Música para gatos

Música para gatos
Componen música para gatos.

“La música amansa a las fieras”, dice un viejo aforismo.

Y todos sabemos que los gatos son las últimas fieras domésticas pues, como dice otro refrán, en este caso de origen indio, “los dioses crearon al gato para que el hombre pueda acariciar a un tigre”.

Por tanto ¿puede la música amansar a un felino?

La respuesta es que depende. Los gatos son tan suyos, tan exquisitos, que no les vale cualquier música.

Así lo acaba de determinar un equipo científico de las universidades de Wisconsin y Maryland compuesto por el psicólogo Charles Snowdon y la estudiante de posgrado Megan Savage, que crearon para ello una composición musical ad hoc siguiendo un concepto tan original como sorprendente: basarse en el sistema sensorial de estos animales y con un tono y un tempo que les resultase atractivo.

Snowdon explicó que en la música normal la percusión viene a equivaler al sonido de los latidos del corazón, lo que le dio la idea de hacer una melodía a partir de los ronroneos felinos: 

“Nos fijamos en las vocalizaciones naturales de gatos y vimos que se corresponden con nuestra música en la misma gama de frecuencias, que es alrededor de una octava más alta que las voces humanas”. Así se obtuvieron dos piezas compuestas por el músico David Teie, una basada en el citado ronroneo y otra en el ritmo de succión durante el período de lactancia.

Faltaban los sujetos que iban a protagonizar el experimento, que fueron cuarenta y siete gatos domésticos en sus propios hogares. Un ordenador con un par de altavoces bastaron para desarrollarlo, poniéndoles todo un recital y apuntando sus diversas reacciones, tanto las negativas (pelo erizado, lomo arqueado) como las positivas (interés, aproximación, ronroneo).

Entre las obras que los mininos escucharon figuraban una de Bach (Aire) y otra de Fauré (Elegía G), que no parecieron interesarles demasiado. La cosa cambió cuando pusieron la música compuesta específicamente: se acercaban a los altavoces y se frotaban contra ellos en un signo inequívoco de aceptación. 

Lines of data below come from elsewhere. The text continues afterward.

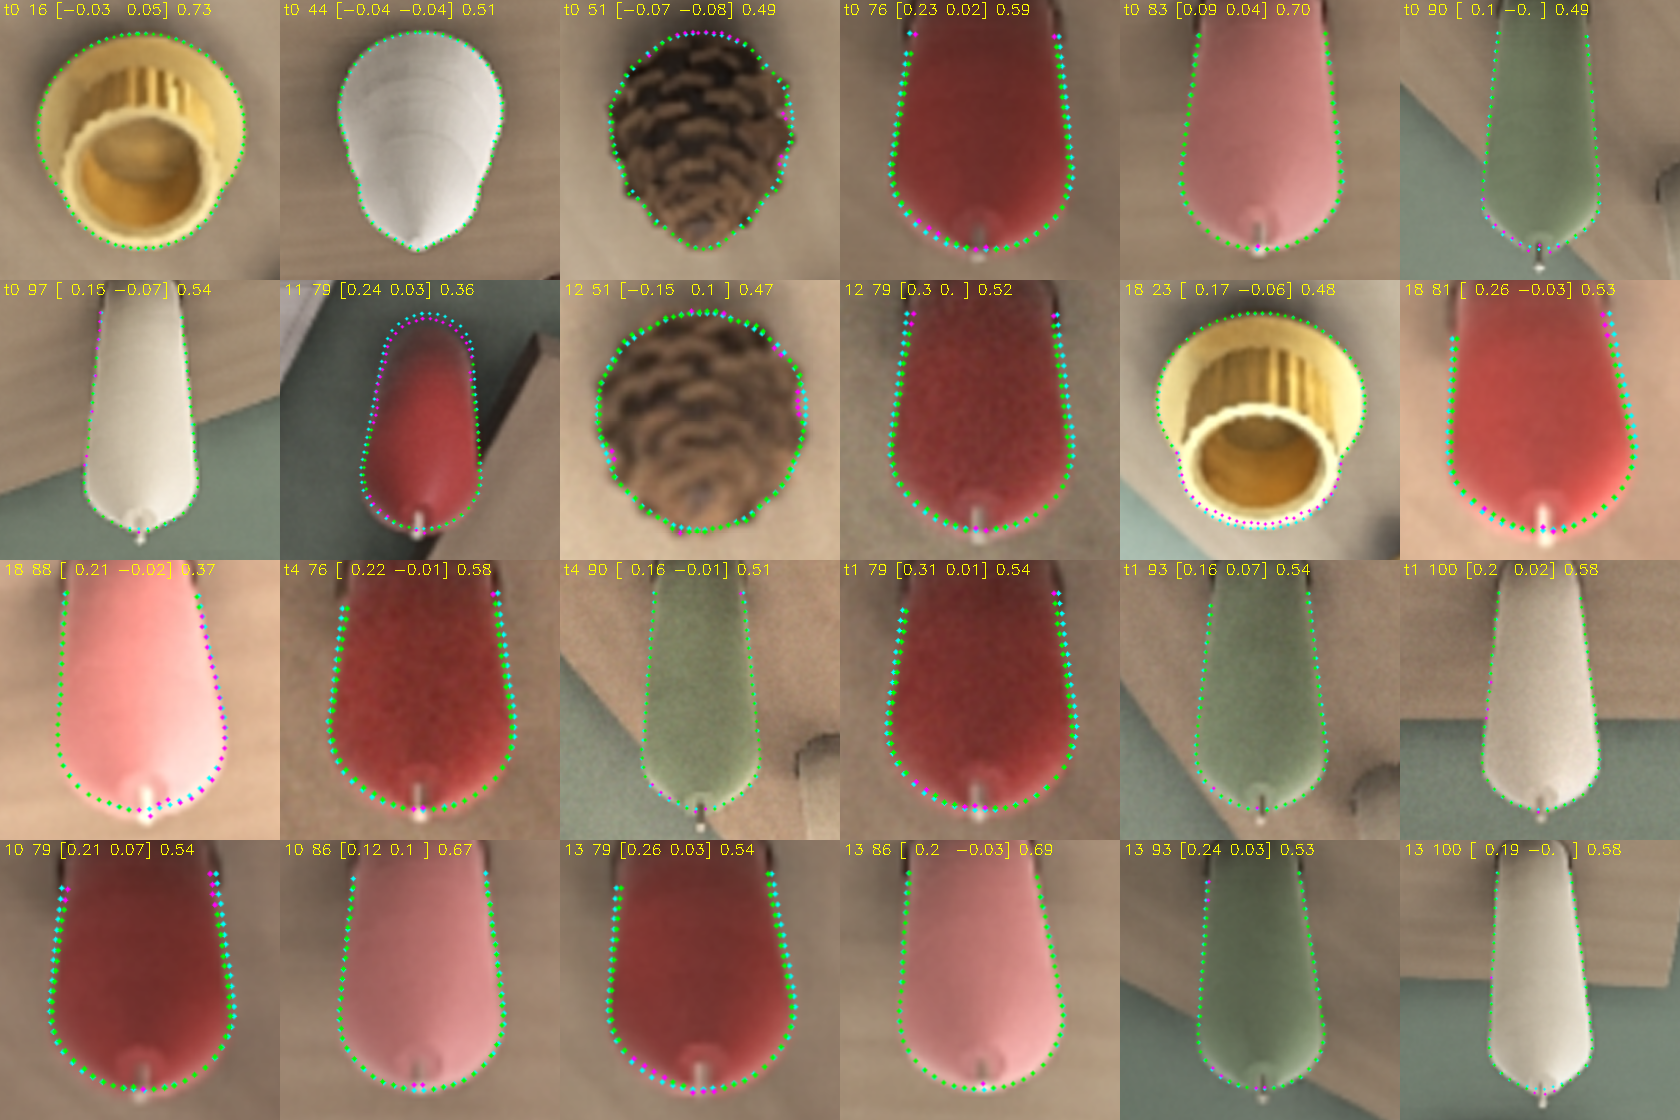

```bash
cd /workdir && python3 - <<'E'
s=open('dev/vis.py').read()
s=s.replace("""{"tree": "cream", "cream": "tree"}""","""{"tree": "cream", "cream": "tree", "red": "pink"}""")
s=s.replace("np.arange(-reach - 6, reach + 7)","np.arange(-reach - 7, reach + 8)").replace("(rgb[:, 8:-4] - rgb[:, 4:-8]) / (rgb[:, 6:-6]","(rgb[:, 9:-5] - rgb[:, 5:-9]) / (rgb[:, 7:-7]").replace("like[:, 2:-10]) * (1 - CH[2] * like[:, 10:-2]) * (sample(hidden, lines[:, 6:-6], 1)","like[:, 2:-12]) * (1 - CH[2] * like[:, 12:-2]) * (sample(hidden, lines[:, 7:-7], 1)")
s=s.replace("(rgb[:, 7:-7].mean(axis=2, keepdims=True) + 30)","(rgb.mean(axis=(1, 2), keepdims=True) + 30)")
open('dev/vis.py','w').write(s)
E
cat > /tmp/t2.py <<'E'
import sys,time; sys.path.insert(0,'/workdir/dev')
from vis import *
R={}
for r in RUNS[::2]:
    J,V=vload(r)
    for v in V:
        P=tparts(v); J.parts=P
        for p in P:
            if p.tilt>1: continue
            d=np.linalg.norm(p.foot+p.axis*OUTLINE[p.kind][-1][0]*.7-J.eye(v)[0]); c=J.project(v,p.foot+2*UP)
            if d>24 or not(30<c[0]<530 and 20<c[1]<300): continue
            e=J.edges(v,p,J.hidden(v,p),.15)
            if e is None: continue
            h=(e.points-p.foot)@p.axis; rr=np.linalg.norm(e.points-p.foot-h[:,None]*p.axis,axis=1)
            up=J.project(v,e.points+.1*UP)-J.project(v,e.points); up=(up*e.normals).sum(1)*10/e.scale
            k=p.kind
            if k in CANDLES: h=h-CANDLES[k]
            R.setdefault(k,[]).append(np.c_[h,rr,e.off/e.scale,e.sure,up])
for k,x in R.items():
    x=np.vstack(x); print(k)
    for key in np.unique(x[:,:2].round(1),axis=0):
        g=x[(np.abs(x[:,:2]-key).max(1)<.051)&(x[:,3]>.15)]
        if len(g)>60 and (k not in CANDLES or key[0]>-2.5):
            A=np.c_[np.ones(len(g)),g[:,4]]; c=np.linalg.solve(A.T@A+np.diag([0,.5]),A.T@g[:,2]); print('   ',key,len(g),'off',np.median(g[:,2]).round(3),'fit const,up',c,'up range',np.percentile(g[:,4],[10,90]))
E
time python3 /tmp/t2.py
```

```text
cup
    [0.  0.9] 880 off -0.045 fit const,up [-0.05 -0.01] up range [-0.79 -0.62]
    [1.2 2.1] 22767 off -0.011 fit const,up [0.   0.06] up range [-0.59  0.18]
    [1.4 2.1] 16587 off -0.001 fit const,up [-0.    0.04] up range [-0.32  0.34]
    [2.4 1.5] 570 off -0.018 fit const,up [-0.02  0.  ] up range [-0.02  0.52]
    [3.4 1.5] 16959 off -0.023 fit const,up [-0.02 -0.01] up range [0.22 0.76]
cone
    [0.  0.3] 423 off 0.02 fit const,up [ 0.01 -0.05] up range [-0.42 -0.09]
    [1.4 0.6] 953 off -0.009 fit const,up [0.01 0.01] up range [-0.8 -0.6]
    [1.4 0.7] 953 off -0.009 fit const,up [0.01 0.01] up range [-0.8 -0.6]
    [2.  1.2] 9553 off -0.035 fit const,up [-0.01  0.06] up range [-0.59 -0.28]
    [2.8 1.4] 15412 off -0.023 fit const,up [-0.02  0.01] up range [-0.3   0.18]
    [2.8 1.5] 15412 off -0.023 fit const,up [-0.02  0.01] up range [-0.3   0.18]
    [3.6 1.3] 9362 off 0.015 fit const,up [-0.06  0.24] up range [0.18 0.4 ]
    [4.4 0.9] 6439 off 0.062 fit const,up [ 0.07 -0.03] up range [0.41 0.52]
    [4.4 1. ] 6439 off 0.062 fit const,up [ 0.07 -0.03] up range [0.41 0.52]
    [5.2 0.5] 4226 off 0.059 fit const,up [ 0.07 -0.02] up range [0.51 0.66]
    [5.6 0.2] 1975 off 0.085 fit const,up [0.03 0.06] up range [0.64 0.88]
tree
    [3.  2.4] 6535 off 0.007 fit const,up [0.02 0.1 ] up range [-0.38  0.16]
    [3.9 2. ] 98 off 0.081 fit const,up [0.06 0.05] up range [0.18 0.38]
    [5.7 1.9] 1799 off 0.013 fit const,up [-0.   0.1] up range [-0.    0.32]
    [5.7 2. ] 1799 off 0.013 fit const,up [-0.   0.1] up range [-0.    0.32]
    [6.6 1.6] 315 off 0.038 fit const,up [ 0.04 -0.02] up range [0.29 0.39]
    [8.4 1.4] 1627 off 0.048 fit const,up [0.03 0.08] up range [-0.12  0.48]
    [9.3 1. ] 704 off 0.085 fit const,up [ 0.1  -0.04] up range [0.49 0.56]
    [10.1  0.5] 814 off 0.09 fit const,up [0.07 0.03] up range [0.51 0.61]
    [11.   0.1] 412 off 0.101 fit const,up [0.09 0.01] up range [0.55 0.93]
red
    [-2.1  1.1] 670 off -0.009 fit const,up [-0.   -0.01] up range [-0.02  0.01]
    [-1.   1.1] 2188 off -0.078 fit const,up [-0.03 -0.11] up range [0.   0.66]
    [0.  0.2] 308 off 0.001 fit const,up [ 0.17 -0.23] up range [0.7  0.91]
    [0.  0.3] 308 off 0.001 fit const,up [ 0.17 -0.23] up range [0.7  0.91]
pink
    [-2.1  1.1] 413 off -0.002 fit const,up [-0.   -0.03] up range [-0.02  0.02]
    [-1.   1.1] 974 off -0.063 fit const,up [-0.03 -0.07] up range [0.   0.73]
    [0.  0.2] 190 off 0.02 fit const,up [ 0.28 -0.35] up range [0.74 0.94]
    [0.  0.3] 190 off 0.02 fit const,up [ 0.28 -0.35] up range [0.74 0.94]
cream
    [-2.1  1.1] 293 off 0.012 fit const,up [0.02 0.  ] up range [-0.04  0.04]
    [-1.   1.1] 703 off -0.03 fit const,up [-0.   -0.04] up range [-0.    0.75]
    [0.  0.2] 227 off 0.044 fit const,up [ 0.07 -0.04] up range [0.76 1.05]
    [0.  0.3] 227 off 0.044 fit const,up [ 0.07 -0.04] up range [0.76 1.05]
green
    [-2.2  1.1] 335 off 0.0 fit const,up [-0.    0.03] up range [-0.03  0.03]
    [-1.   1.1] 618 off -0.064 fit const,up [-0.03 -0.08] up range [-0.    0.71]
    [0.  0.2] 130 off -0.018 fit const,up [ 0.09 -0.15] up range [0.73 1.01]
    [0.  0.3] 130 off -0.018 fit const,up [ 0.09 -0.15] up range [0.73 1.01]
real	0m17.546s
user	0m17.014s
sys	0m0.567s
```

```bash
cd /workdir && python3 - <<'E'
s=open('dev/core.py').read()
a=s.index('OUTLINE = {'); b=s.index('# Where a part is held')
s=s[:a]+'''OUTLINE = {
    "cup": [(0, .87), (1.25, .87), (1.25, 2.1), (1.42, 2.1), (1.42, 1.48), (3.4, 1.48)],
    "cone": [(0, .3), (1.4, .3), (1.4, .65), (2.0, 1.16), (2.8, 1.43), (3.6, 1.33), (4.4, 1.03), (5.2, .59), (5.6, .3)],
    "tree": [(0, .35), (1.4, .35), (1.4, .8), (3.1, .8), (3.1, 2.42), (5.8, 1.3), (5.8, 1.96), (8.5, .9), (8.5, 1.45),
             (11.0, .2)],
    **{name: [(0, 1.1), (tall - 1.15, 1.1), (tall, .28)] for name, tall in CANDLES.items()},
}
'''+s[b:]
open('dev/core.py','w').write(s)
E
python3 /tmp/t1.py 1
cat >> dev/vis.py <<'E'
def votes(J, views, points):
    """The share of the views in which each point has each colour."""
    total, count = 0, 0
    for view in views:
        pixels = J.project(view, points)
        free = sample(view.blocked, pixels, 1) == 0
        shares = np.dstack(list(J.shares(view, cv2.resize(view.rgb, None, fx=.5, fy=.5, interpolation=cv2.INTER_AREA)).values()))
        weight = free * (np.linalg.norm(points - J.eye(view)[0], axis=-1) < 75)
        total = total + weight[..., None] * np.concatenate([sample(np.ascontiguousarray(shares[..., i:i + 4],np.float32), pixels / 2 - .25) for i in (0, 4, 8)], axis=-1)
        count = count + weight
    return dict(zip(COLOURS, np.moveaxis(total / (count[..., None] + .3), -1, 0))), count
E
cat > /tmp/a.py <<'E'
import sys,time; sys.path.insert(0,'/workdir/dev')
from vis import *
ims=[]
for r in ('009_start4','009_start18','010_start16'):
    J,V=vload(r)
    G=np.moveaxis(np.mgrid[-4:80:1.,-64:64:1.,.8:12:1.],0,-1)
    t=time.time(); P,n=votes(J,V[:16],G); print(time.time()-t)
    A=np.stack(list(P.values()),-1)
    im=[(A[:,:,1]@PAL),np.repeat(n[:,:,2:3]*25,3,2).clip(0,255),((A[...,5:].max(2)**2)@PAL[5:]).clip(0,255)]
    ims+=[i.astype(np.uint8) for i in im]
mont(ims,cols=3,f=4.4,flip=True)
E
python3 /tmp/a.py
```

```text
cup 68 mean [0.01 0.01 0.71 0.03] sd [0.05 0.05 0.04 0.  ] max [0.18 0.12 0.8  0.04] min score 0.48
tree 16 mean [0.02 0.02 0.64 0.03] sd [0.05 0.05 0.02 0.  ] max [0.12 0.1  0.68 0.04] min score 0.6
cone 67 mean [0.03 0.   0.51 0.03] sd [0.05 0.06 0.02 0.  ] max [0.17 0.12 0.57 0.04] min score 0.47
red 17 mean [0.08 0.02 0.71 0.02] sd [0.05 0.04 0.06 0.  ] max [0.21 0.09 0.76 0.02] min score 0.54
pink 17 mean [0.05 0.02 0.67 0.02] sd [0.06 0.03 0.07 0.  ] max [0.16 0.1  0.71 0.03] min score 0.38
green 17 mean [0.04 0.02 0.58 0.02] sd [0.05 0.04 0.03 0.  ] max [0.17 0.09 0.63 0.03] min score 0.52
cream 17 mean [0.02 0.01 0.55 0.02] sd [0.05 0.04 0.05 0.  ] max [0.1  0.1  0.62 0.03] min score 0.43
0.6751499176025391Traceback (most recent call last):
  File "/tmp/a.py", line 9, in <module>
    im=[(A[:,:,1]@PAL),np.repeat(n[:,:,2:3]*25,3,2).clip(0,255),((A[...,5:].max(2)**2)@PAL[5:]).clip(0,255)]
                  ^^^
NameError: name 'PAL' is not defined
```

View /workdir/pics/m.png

Si con nuestros clásicos tardaron una media de casi tres minutos en reaccionar, con las melodías felinas lo hicieron en uno y medio, aunque hay que tener en cuenta que a veces los gatos dormían o no estaban presentes al principio y acudían desde otra habitación.

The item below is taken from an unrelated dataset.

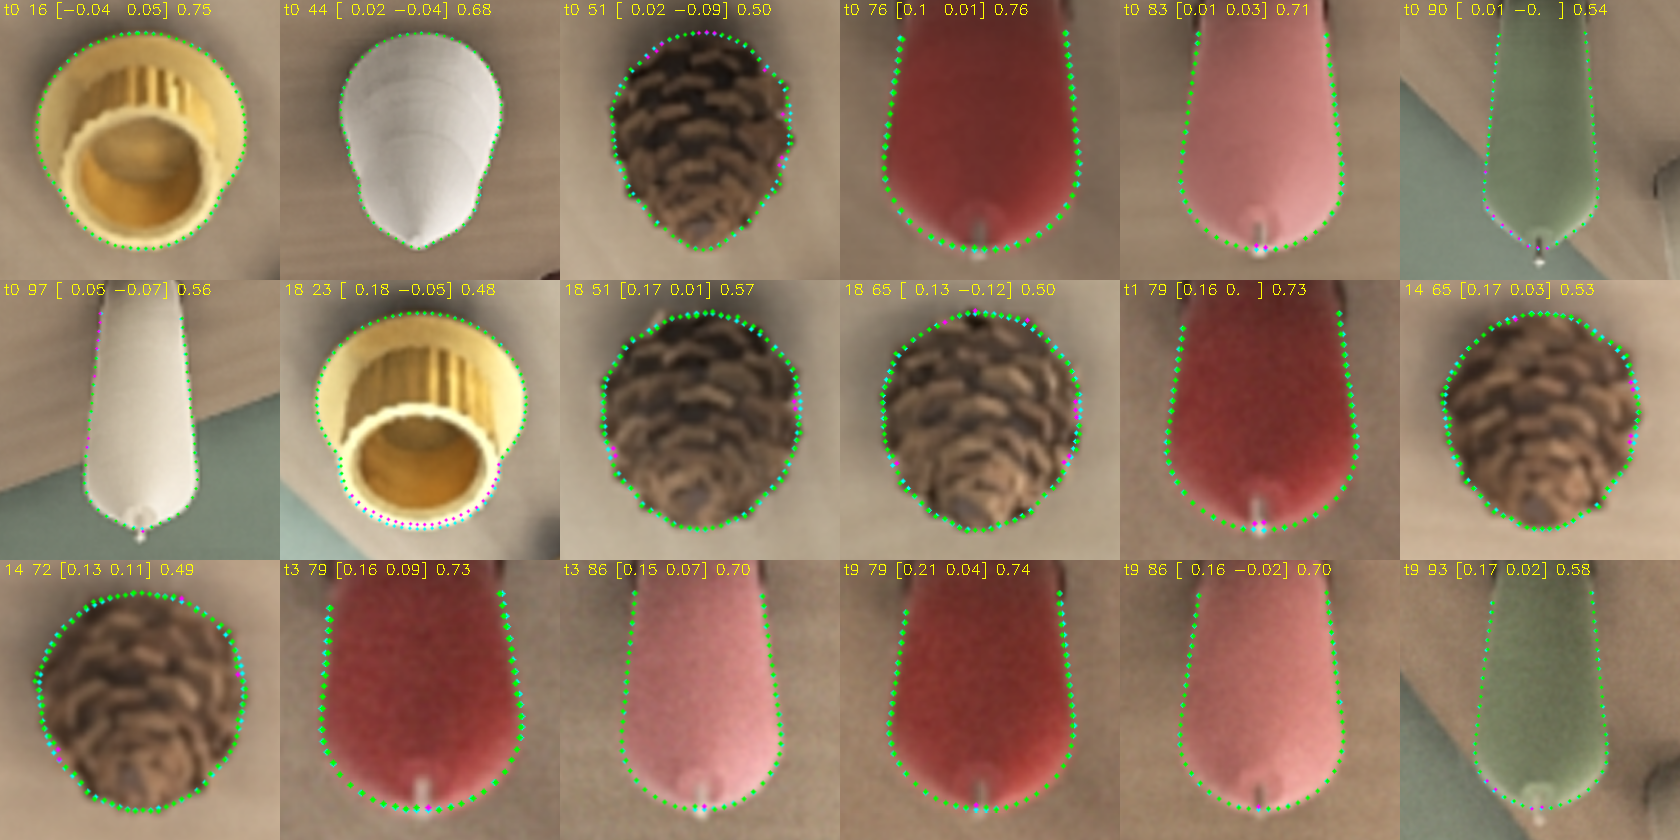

La pregunta ahora es ¿para que podría servir esto? Primero, para desmontar el mito de que la música no interesa a los animales; simplemente, tienen sus gustos, igual que nosotros. 

Y segundo, para saber cómo mantener tranquilos a los gatos en refugios, clínicas veterinarias y en casa misma, por ejemplo. 

Por no hablar de la posible extrapolación a otras especies, pues el mencionados autor de las canciones felinas, David Teie, ha comprobado que los monos titíes también reaccionan de forma especial a la música compuesta específicamente para ellos.

Se abre todo un amplio campo de estudio. Científico y musical.